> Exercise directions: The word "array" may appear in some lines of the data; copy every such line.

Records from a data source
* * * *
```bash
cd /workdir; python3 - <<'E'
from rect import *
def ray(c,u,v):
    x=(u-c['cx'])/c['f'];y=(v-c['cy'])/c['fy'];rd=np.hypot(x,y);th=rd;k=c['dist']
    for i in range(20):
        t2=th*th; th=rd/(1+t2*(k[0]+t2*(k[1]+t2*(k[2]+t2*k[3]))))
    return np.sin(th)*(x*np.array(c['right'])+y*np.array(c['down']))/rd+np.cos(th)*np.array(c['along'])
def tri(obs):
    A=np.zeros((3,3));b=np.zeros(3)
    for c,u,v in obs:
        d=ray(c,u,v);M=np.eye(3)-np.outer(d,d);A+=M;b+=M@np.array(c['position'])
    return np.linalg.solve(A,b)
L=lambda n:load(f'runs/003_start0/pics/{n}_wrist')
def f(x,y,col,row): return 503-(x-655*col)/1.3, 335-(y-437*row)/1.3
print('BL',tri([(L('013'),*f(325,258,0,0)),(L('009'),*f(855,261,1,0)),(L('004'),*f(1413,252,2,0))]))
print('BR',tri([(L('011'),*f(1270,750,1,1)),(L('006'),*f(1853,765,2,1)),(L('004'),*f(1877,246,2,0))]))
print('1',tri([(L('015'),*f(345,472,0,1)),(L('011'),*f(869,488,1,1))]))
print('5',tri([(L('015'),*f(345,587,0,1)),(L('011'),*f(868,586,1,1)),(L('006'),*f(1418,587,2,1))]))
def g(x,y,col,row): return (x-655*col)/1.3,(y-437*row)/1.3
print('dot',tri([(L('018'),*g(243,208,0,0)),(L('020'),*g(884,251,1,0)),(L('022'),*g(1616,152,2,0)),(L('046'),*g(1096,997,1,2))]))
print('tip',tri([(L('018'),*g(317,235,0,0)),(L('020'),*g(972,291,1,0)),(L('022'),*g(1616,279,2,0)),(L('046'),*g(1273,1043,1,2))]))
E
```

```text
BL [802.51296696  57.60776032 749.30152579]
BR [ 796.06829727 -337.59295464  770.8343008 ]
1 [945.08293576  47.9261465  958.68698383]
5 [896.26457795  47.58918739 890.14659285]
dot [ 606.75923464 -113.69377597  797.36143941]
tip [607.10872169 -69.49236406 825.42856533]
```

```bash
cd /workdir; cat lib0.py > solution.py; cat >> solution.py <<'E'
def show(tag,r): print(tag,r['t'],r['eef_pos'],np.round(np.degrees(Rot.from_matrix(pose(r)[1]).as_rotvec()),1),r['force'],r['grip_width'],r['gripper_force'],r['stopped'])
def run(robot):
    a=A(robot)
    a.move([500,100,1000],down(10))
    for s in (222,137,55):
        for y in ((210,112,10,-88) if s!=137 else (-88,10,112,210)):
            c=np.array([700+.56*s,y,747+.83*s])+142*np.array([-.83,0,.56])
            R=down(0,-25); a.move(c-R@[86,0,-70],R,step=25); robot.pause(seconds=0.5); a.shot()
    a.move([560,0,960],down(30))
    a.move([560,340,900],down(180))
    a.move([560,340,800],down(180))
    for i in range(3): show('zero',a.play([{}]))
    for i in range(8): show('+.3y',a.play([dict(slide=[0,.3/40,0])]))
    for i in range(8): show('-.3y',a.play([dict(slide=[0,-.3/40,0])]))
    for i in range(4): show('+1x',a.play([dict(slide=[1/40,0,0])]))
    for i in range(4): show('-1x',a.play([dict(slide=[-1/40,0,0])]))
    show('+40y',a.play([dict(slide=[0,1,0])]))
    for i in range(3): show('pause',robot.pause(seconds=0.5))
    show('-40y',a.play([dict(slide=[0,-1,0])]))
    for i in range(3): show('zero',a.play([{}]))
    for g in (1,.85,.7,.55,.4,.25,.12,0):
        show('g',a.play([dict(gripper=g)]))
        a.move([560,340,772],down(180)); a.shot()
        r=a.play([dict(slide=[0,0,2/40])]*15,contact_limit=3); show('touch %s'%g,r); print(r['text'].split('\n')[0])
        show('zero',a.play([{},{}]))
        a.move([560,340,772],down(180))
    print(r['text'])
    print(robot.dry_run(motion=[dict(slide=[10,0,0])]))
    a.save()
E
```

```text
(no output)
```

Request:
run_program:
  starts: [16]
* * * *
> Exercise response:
    return np.sin(th)*(x*np.array(c['right'])+y*np.array(c['down']))/rd+np.cos(th)*np.array(c['along'])
        d=ray(c,u,v);M=np.eye(3)-np.outer(d,d);A+=M;b+=M@np.array(c['position'])
            c=np.array([700+.56*s,y,747+.83*s])+142*np.array([-.83,0,.56])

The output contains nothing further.